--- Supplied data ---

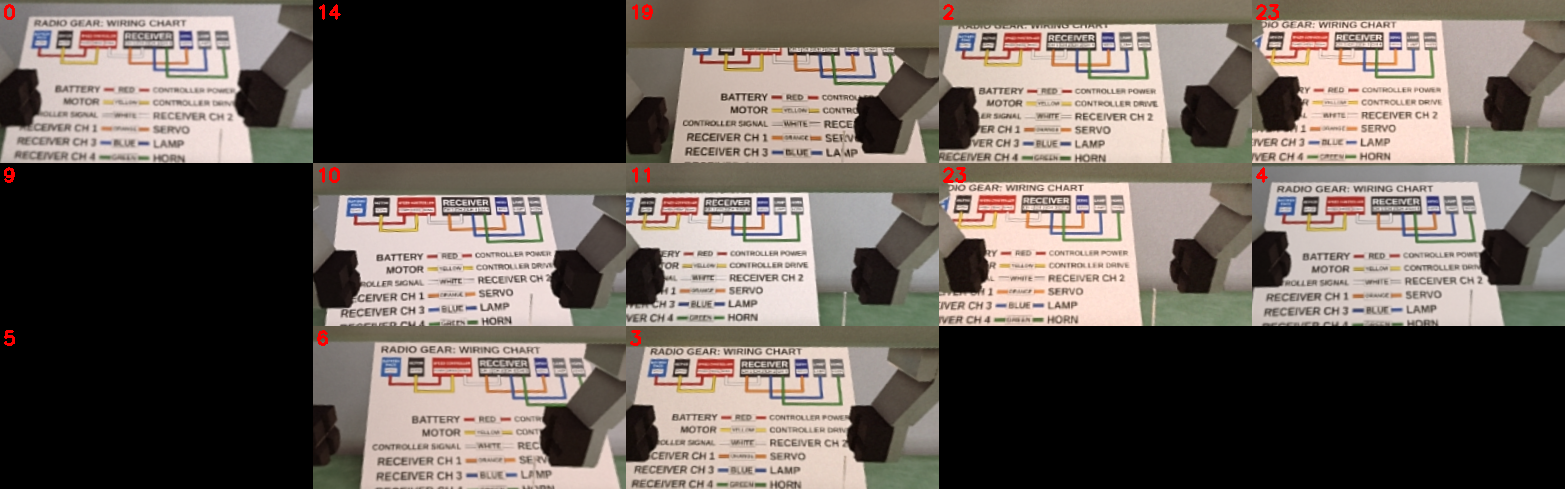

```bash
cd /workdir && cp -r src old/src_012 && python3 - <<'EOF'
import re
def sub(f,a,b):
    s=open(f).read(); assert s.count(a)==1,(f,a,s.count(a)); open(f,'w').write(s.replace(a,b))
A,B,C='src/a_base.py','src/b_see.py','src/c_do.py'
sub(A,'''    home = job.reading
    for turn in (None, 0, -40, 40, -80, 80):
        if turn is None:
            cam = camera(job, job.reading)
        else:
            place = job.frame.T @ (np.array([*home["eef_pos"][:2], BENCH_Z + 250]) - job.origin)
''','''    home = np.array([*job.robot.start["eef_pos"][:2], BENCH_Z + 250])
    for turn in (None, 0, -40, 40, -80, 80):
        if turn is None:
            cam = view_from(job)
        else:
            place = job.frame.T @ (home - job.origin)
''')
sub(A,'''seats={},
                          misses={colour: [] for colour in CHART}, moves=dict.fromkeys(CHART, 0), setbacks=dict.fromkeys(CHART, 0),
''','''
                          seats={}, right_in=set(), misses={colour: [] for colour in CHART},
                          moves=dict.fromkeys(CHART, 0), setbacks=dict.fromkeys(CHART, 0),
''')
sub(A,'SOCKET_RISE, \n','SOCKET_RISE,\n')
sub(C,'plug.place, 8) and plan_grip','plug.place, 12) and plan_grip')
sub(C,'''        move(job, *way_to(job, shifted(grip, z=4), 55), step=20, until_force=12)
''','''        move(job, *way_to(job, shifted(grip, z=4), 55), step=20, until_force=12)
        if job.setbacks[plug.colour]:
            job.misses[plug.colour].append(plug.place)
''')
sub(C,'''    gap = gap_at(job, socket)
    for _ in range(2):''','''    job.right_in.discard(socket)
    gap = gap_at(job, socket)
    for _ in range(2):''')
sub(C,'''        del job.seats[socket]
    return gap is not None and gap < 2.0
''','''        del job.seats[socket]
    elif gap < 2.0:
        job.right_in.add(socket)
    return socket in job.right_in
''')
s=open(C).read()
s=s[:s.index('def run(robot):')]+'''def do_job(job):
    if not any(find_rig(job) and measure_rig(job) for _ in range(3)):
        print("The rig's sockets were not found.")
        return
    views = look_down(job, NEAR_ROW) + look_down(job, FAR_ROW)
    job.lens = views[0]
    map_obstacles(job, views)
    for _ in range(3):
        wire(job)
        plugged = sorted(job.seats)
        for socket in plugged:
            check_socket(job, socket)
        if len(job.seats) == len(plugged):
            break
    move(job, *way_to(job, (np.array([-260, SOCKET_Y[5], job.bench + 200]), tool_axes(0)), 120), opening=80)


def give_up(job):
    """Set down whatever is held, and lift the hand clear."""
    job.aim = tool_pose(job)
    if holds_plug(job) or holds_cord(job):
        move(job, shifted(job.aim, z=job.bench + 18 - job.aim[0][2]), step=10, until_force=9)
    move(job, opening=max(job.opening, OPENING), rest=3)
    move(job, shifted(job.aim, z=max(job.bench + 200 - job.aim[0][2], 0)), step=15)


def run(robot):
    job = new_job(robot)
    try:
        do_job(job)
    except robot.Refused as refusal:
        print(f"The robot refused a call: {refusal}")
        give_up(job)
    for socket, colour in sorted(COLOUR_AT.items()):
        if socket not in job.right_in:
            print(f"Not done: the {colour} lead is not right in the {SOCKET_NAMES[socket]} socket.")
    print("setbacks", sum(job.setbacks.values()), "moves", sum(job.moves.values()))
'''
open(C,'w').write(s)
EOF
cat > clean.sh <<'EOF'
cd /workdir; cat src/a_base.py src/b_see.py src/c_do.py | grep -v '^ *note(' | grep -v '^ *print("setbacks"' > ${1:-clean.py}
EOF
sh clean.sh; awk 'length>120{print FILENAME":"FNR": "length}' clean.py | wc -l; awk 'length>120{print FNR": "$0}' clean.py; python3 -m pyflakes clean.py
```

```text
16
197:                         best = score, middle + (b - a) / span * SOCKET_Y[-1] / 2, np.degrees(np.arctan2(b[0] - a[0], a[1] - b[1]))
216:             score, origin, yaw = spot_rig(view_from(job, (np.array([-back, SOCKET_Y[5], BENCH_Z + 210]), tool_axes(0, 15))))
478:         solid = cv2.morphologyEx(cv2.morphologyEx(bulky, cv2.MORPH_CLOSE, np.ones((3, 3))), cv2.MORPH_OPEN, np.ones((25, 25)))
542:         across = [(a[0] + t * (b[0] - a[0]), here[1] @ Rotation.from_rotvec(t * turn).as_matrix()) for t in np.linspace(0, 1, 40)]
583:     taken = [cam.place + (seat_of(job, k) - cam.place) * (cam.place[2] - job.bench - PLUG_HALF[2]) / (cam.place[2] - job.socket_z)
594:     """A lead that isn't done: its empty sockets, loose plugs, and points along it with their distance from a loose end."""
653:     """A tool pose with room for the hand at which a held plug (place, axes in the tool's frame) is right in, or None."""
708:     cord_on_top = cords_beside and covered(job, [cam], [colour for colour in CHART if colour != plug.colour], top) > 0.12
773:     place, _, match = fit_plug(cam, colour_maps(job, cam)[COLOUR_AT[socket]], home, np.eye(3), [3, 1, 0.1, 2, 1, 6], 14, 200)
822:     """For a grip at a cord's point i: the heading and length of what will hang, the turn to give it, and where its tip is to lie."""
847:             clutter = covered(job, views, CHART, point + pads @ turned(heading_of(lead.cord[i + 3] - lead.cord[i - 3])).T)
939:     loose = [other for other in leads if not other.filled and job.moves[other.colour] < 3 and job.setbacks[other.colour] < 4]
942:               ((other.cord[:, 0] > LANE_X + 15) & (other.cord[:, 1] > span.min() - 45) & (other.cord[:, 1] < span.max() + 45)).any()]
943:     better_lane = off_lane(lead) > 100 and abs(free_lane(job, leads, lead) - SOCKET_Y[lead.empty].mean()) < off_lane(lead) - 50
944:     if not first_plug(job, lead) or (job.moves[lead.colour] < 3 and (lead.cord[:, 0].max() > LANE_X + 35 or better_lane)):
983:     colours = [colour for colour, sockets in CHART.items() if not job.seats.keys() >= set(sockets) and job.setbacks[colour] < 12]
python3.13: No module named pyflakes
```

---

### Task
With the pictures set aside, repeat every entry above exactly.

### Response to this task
```bash
cd /workdir && cp -r src old/src_012 && python3 - <<'EOF'
import re
def sub(f,a,b):
    s=open(f).read(); assert s.count(a)==1,(f,a,s.count(a)); open(f,'w').write(s.replace(a,b))
A,B,C='src/a_base.py','src/b_see.py','src/c_do.py'
sub(A,'''    home = job.reading
    for turn in (None, 0, -40, 40, -80, 80):
        if turn is None:
            cam = camera(job, job.reading)
        else:
            place = job.frame.T @ (np.array([*home["eef_pos"][:2], BENCH_Z + 250]) - job.origin)
''','''    home = np.array([*job.robot.start["eef_pos"][:2], BENCH_Z + 250])
    for turn in (None, 0, -40, 40, -80, 80):
        if turn is None:
            cam = view_from(job)
        else:
            place = job.frame.T @ (home - job.origin)
''')
sub(A,'''seats={},
                          misses={colour: [] for colour in CHART}, moves=dict.fromkeys(CHART, 0), setbacks=dict.fromkeys(CHART, 0),
''','''
                          seats={}, right_in=set(), misses={colour: [] for colour in CHART},
                          moves=dict.fromkeys(CHART, 0), setbacks=dict.fromkeys(CHART, 0),
''')
sub(A,'SOCKET_RISE, \n','SOCKET_RISE,\n')
sub(C,'plug.place, 8) and plan_grip','plug.place, 12) and plan_grip')
sub(C,'''        move(job, *way_to(job, shifted(grip, z=4), 55), step=20, until_force=12)
''','''        move(job, *way_to(job, shifted(grip, z=4), 55), step=20, until_force=12)
        if job.setbacks[plug.colour]:
            job.misses[plug.colour].append(plug.place)
''')
sub(C,'''    gap = gap_at(job, socket)
    for _ in range(2):''','''    job.right_in.discard(socket)
    gap = gap_at(job, socket)
    for _ in range(2):''')
sub(C,'''        del job.seats[socket]
    return gap is not None and gap < 2.0
''','''        del job.seats[socket]
    elif gap < 2.0:
        job.right_in.add(socket)
    return socket in job.right_in
''')
s=open(C).read()
s=s[:s.index('def run(robot):')]+'''def do_job(job):
    if not any(find_rig(job) and measure_rig(job) for _ in range(3)):
        print("The rig's sockets were not found.")
        return
    views = look_down(job, NEAR_ROW) + look_down(job, FAR_ROW)
    job.lens = views[0]
    map_obstacles(job, views)
    for _ in range(3):
        wire(job)
        plugged = sorted(job.seats)
        for socket in plugged:
            check_socket(job, socket)
        if len(job.seats) == len(plugged):
            break
    move(job, *way_to(job, (np.array([-260, SOCKET_Y[5], job.bench + 200]), tool_axes(0)), 120), opening=80)


def give_up(job):
    """Set down whatever is held, and lift the hand clear."""
    job.aim = tool_pose(job)
    if holds_plug(job) or holds_cord(job):
        move(job, shifted(job.aim, z=job.bench + 18 - job.aim[0][2]), step=10, until_force=9)
    move(job, opening=max(job.opening, OPENING), rest=3)
    move(job, shifted(job.aim, z=max(job.bench + 200 - job.aim[0][2], 0)), step=15)


def run(robot):
    job = new_job(robot)
    try:
        do_job(job)
    except robot.Refused as refusal:
        print(f"The robot refused a call: {refusal}")
        give_up(job)
    for socket, colour in sorted(COLOUR_AT.items()):
        if socket not in job.right_in:
            print(f"Not done: the {colour} lead is not right in the {SOCKET_NAMES[socket]} socket.")
    print("setbacks", sum(job.setbacks.values()), "moves", sum(job.moves.values()))
'''
open(C,'w').write(s)
EOF
cat > clean.sh <<'EOF'
cd /workdir; cat src/a_base.py src/b_see.py src/c_do.py | grep -v '^ *note(' | grep -v '^ *print("setbacks"' > ${1:-clean.py}
EOF
sh clean.sh; awk 'length>120{print FILENAME":"FNR": "length}' clean.py | wc -l; awk 'length>120{print FNR": "$0}' clean.py; python3 -m pyflakes clean.py
```

```text
16
197:                         best = score, middle + (b - a) / span * SOCKET_Y[-1] / 2, np.degrees(np.arctan2(b[0] - a[0], a[1] - b[1]))
216:             score, origin, yaw = spot_rig(view_from(job, (np.array([-back, SOCKET_Y[5], BENCH_Z + 210]), tool_axes(0, 15))))
478:         solid = cv2.morphologyEx(cv2.morphologyEx(bulky, cv2.MORPH_CLOSE, np.ones((3, 3))), cv2.MORPH_OPEN, np.ones((25, 25)))
542:         across = [(a[0] + t * (b[0] - a[0]), here[1] @ Rotation.from_rotvec(t * turn).as_matrix()) for t in np.linspace(0, 1, 40)]
583:     taken = [cam.place + (seat_of(job, k) - cam.place) * (cam.place[2] - job.bench - PLUG_HALF[2]) / (cam.place[2] - job.socket_z)
594:     """A lead that isn't done: its empty sockets, loose plugs, and points along it with their distance from a loose end."""
653:     """A tool pose with room for the hand at which a held plug (place, axes in the tool's frame) is right in, or None."""
708:     cord_on_top = cords_beside and covered(job, [cam], [colour for colour in CHART if colour != plug.colour], top) > 0.12
773:     place, _, match = fit_plug(cam, colour_maps(job, cam)[COLOUR_AT[socket]], home, np.eye(3), [3, 1, 0.1, 2, 1, 6], 14, 200)
822:     """For a grip at a cord's point i: the heading and length of what will hang, the turn to give it, and where its tip is to lie."""
847:             clutter = covered(job, views, CHART, point + pads @ turned(heading_of(lead.cord[i + 3] - lead.cord[i - 3])).T)
939:     loose = [other for other in leads if not other.filled and job.moves[other.colour] < 3 and job.setbacks[other.colour] < 4]
942:               ((other.cord[:, 0] > LANE_X + 15) & (other.cord[:, 1] > span.min() - 45) & (other.cord[:, 1] < span.max() + 45)).any()]
943:     better_lane = off_lane(lead) > 100 and abs(free_lane(job, leads, lead) - SOCKET_Y[lead.empty].mean()) < off_lane(lead) - 50
944:     if not first_plug(job, lead) or (job.moves[lead.colour] < 3 and (lead.cord[:, 0].max() > LANE_X + 35 or better_lane)):
983:     colours = [colour for colour, sockets in CHART.items() if not job.seats.keys() >= set(sockets) and job.setbacks[colour] < 12]
python3.13: No module named pyflakes
```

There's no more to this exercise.